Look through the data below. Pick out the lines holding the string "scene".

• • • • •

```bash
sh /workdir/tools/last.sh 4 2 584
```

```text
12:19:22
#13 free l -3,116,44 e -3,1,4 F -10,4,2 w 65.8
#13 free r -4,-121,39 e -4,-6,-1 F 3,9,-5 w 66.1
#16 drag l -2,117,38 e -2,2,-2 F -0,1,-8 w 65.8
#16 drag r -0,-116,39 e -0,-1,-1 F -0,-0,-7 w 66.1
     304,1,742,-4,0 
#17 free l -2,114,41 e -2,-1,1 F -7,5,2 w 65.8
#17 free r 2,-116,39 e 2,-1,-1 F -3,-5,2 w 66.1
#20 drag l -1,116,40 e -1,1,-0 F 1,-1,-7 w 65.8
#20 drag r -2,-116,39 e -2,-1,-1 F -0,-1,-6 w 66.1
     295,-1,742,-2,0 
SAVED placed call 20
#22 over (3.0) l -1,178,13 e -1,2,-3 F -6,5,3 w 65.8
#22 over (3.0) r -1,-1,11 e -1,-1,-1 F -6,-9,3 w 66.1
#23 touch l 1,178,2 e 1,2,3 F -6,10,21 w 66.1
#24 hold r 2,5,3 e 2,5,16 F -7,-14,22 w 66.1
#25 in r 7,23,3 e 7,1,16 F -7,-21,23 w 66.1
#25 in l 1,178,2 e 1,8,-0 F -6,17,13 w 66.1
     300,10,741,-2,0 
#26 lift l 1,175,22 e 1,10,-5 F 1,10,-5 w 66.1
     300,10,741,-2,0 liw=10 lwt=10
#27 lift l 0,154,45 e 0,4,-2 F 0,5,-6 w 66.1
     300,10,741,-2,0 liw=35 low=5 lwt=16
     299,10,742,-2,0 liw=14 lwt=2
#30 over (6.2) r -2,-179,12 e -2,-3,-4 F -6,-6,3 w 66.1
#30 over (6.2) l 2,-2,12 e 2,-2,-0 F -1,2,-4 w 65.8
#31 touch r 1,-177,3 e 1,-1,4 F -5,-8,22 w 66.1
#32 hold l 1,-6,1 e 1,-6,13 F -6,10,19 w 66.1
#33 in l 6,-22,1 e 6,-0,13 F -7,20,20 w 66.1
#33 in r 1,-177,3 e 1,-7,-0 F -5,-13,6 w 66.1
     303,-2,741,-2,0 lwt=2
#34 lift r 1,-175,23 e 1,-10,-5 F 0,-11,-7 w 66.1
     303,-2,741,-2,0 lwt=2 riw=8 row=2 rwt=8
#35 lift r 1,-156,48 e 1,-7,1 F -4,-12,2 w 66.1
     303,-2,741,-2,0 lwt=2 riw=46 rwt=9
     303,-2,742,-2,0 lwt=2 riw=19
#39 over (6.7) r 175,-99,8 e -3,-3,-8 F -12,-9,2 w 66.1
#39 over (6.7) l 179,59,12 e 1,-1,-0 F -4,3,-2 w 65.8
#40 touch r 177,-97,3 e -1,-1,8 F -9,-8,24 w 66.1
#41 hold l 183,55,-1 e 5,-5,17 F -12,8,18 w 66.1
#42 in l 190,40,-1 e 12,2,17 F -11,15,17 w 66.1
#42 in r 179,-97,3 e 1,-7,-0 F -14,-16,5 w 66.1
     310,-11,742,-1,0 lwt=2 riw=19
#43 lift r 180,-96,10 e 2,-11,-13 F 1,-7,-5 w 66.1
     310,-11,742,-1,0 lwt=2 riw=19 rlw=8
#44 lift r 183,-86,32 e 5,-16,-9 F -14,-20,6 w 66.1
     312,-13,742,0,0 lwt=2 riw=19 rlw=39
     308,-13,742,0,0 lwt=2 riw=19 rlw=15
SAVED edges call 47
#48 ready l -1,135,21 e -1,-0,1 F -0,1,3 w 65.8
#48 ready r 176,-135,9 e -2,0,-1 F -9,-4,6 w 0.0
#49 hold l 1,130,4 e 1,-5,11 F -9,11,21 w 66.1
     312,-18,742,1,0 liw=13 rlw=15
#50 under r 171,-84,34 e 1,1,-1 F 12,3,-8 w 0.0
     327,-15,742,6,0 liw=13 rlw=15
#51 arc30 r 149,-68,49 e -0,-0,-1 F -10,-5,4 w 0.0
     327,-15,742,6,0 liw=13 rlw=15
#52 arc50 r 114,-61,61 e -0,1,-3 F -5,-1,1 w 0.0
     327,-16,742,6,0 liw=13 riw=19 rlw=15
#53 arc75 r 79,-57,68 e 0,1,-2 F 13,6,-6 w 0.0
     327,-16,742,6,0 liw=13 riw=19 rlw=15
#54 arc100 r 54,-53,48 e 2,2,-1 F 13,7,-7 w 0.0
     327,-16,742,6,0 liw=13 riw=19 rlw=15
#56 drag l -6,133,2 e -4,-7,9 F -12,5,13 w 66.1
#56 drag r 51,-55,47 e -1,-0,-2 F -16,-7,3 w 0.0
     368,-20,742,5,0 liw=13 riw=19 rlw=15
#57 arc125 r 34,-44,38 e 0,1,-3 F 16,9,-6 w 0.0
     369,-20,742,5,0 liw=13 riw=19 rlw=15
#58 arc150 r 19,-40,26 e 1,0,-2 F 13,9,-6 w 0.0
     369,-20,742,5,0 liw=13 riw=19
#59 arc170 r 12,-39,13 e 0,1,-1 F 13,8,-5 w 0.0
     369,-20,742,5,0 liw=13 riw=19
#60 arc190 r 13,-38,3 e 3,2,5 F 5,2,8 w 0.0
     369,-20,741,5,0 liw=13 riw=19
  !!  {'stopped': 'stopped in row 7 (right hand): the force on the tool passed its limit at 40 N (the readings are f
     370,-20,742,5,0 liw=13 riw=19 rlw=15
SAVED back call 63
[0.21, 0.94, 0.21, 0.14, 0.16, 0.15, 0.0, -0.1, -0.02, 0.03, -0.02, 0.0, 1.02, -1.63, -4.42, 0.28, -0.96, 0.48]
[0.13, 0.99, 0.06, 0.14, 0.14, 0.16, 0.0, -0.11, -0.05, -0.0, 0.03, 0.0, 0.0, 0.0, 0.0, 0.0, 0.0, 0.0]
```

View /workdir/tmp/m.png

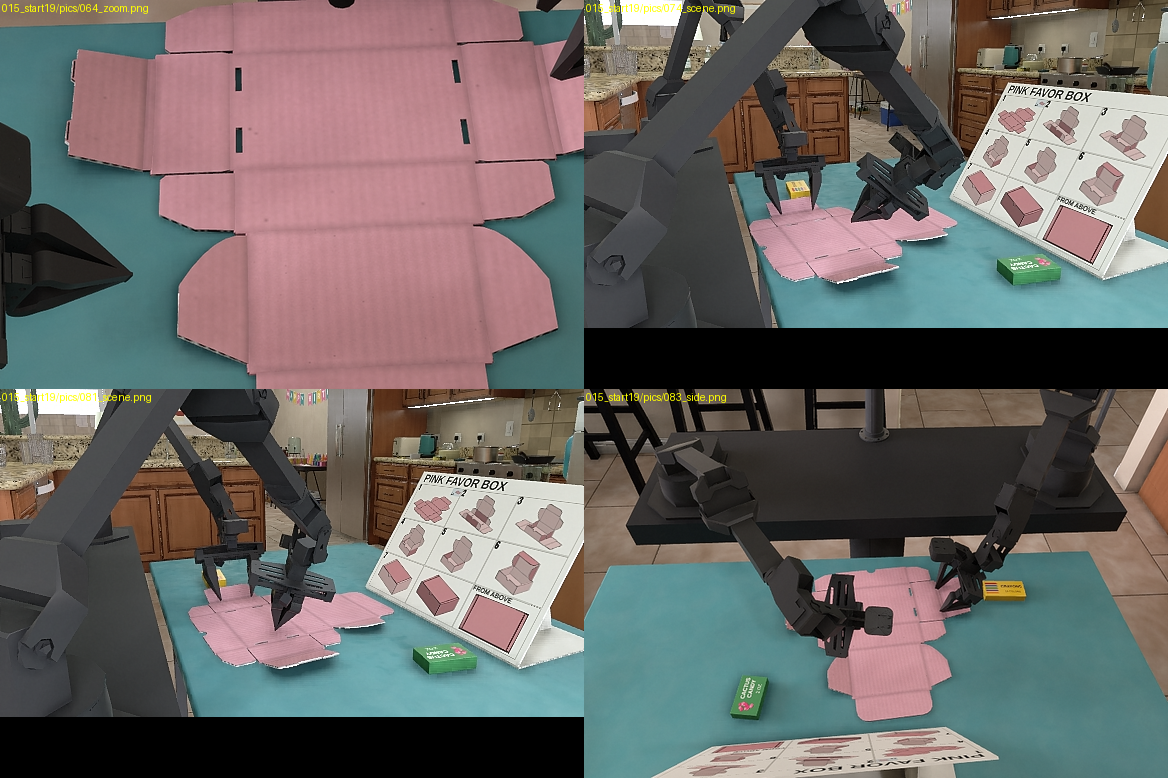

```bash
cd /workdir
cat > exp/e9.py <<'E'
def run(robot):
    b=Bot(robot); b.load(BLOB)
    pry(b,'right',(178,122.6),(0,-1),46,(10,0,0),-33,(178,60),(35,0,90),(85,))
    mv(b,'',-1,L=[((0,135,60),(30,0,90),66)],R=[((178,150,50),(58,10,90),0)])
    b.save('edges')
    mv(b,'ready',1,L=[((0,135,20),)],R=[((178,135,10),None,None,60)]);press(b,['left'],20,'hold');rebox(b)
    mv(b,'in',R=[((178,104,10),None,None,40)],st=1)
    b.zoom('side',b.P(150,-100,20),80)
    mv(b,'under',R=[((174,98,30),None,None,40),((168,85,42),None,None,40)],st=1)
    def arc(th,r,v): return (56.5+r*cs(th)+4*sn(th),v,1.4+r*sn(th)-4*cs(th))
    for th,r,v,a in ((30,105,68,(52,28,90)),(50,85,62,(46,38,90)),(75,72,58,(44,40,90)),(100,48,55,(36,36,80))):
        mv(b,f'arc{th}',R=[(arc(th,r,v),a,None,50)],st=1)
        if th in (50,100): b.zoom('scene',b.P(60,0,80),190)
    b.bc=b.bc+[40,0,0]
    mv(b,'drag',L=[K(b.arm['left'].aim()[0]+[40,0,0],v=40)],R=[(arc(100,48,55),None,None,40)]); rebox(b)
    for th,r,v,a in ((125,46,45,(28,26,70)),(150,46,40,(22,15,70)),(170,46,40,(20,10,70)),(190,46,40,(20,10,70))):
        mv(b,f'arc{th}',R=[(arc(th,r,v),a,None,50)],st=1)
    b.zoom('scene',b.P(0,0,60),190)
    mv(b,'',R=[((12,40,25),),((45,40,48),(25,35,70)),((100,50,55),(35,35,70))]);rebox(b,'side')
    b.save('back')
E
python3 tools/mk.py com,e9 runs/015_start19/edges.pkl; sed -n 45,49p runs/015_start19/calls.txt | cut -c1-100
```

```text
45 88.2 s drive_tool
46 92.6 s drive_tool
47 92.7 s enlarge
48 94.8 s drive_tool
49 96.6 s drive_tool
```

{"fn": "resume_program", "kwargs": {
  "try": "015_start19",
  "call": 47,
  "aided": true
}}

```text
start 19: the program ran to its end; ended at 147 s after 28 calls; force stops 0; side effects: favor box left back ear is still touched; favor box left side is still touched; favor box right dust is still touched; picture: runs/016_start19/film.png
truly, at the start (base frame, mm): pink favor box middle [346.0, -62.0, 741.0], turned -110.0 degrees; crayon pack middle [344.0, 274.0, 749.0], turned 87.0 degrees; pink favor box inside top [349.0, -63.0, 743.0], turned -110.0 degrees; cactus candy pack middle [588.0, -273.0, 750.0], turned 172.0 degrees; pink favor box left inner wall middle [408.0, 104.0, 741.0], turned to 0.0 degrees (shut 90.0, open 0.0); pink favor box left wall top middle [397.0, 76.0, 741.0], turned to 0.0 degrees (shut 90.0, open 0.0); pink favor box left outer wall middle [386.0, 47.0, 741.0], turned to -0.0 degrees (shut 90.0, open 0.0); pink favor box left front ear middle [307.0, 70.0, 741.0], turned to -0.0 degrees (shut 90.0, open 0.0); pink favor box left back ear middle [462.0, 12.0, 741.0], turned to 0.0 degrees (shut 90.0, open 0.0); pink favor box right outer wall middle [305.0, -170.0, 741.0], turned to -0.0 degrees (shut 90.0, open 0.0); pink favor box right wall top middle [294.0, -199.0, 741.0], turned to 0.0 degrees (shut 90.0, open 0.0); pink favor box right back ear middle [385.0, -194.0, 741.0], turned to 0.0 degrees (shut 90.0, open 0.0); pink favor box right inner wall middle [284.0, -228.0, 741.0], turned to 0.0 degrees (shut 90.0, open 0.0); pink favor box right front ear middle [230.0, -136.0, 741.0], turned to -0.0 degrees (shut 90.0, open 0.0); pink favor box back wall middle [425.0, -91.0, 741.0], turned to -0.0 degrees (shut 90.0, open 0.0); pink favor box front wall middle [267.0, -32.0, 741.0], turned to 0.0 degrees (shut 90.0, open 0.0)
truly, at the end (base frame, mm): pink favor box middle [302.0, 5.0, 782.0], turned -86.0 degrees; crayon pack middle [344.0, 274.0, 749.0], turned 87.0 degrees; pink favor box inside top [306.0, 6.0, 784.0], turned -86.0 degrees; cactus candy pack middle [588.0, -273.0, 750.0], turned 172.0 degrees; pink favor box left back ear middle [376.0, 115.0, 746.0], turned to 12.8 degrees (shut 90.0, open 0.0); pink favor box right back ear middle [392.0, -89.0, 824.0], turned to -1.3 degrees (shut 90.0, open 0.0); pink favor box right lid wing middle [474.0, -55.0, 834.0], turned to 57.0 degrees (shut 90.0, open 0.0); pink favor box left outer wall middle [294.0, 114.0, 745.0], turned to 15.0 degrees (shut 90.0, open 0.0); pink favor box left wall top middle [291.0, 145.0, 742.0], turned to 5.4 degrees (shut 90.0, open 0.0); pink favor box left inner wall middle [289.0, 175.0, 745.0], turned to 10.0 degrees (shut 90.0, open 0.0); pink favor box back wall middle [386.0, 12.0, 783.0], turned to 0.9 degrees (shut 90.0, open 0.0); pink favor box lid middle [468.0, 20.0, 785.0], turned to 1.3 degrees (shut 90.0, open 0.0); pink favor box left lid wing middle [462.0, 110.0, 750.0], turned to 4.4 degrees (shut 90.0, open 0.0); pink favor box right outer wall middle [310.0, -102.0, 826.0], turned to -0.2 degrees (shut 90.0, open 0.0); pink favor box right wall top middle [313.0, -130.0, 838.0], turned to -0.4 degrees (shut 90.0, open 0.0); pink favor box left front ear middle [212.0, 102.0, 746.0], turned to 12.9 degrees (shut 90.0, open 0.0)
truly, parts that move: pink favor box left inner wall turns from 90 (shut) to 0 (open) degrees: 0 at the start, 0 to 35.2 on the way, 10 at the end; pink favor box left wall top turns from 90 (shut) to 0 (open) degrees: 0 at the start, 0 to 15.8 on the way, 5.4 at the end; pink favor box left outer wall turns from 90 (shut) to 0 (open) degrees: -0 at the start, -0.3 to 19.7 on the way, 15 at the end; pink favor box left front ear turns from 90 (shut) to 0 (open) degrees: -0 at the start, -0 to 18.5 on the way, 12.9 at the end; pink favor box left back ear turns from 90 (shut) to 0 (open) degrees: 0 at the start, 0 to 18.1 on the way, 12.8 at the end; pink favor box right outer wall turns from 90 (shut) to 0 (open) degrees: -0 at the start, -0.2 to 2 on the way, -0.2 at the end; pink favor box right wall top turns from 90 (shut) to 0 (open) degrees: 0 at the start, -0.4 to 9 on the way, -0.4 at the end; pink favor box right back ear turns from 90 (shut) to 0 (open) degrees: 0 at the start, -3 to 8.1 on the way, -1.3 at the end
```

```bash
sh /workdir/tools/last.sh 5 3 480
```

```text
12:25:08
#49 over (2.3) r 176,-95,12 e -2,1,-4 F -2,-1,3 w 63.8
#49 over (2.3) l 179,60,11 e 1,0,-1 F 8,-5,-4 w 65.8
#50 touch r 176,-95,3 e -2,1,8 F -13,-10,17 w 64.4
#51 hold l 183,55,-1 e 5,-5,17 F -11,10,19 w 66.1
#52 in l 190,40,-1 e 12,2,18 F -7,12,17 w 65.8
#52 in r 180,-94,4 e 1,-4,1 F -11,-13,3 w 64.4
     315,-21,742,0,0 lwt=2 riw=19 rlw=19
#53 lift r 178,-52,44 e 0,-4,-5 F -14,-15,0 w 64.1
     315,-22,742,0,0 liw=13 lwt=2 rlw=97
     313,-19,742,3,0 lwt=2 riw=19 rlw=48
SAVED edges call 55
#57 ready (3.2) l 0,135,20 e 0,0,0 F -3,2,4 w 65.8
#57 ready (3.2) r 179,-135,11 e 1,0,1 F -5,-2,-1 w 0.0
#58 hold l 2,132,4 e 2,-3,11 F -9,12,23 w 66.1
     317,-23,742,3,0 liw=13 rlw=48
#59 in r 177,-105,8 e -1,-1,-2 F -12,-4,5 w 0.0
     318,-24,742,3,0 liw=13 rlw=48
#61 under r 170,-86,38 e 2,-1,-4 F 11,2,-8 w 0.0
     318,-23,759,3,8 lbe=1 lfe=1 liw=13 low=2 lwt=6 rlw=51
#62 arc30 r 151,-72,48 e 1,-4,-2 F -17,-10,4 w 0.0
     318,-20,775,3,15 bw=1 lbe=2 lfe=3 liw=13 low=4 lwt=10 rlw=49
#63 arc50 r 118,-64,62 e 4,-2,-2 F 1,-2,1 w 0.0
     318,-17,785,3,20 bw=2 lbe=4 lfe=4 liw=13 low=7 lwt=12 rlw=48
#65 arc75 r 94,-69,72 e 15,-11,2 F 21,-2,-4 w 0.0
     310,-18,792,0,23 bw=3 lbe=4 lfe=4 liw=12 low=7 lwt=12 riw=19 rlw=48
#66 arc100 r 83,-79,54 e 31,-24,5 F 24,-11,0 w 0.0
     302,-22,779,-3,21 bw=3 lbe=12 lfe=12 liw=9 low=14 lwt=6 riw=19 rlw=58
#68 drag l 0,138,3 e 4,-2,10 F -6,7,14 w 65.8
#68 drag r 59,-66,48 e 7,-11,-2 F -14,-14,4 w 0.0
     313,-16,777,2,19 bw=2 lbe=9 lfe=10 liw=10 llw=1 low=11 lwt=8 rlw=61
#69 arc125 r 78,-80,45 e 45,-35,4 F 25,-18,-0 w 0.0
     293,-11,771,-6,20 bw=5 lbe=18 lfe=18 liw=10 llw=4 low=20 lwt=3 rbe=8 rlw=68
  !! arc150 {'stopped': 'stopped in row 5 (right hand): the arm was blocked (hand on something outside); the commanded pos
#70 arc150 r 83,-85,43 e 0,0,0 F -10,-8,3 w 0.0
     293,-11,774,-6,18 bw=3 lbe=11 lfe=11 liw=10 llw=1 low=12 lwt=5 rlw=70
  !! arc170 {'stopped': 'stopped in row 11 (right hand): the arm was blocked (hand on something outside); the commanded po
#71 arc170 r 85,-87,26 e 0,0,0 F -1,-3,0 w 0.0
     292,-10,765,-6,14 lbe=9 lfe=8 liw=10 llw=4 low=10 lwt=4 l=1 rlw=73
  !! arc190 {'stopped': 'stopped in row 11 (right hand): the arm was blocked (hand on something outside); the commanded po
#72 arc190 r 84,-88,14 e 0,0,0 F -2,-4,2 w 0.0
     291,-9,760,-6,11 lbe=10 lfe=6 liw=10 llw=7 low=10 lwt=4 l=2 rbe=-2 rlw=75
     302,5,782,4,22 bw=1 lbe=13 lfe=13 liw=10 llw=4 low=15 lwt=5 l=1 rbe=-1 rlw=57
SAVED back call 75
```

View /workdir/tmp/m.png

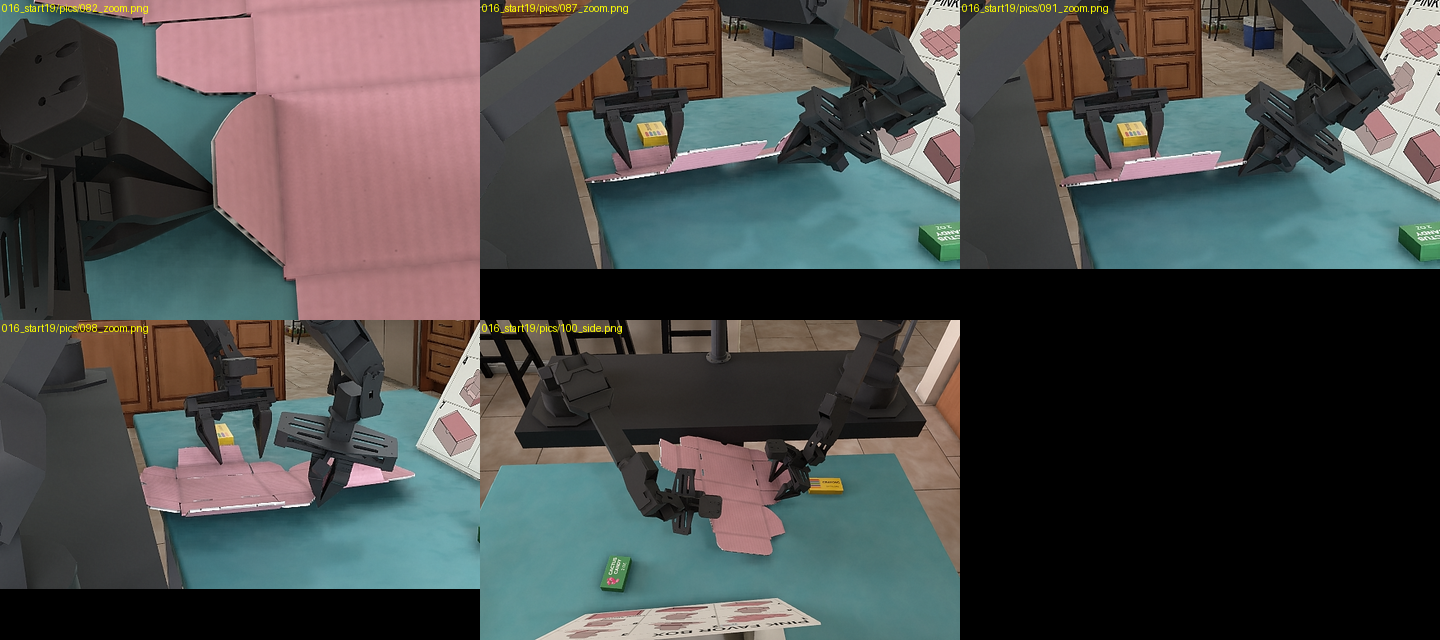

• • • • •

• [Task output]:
        if th in (50,100): b.zoom('scene',b.P(60,0,80),190)
    b.zoom('scene',b.P(0,0,60),190)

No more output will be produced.